For the JAMA study, researchers analyzed records of nearly 86,000 patients with stage III colon cancer reported by 560 health care facilities from 1990 through 2002. In stage III colon cancer, cancer has spread from the colon to nearby lymph nodes. In the mid-eighties before the Consensus Conference, only 10% of stage III patients had adjuvant chemo. In 1990, after the Consensus recommendation, 39% of patients were receiving chemotherapy, but the percentage increased to 64% by 2002.

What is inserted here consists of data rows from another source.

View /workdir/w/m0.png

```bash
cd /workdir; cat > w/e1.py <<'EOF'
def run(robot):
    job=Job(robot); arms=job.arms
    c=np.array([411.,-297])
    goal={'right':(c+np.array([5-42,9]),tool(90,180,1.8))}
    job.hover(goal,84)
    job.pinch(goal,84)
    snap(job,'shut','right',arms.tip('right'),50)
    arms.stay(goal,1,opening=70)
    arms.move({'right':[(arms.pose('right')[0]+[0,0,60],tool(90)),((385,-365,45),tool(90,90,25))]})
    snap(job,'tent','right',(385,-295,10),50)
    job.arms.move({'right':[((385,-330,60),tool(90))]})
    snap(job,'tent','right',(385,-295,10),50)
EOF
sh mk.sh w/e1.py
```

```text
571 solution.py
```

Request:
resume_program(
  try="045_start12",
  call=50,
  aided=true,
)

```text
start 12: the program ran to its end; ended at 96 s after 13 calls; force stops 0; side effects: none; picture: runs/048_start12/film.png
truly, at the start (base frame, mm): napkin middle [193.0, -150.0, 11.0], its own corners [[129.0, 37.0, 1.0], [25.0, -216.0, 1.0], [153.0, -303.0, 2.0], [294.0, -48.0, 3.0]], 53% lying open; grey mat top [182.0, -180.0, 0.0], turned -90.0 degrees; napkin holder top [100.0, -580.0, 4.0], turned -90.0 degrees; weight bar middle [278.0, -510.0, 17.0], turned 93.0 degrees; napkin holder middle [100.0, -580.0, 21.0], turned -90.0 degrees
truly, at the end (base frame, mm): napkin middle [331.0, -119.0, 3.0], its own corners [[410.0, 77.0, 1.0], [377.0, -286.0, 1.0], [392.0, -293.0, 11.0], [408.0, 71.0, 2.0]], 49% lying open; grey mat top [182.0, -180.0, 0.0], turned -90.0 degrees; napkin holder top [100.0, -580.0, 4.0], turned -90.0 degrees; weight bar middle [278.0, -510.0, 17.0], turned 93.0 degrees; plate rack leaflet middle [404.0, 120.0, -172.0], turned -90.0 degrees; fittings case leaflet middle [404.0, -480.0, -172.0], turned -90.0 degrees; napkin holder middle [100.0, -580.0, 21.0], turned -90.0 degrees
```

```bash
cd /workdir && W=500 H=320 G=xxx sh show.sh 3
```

Overall, chemotherapy improved survival by about 16%. The greatest improvement was for those whose cancers were well or moderately differentiated (low or moderate grade) while chemotherapy gave patients with poorly differentiated tumors little survival advantage over surgery alone.
In 1990 blacks were less likely to receive adjuvant chemotherapy, but that difference had disappeared by 2002. However, blacks tended to have poorer survival in every time period examined.
Women and people over 80 benefited equally well from chemotherapy, but were less likely to have it prescribed for them.
The research team, led by J. Milburn Jessup, MD summarized their findings:
In summary, 15 years after the NIH Consensus Conference, adjuvant chemotherapy use has increased to include nearly two thirds of patients with stage III colon cancer patients. Patients receiving adjuvant therapy for stage III colon cancer, especially low-grade cancer, have an increased survival benefit of 16%.
The benefit of adjuvant chemotherapy seems to be lower in blacks and patients with high-grade cancers. Women have the same benefit but are less often treated. Elderly patients have the same benefit as younger patients but are also less frequently treated.
They also pointed out that more study is needed to see what impact the newer treatments with oxaliplatin and iriotecan will have.
Future studies are needed to identify whether newer agents such as irinotecan and oxaliplatin may be more effective in patients with high-grade cancers or in blacks than the 5-fluorouracil and leucovorin regimens that were dominant during the time that the cohorts reported herein were followed up for survival.
Find more discussion about the study on [MedPage Today](http://www.medpagetoday.com/Gastroenterology/ColonCancer/tb/2274) and from [USA Today](http://www.usatoday.com/news/health/2005-12-07-colon-cancer_x.htm)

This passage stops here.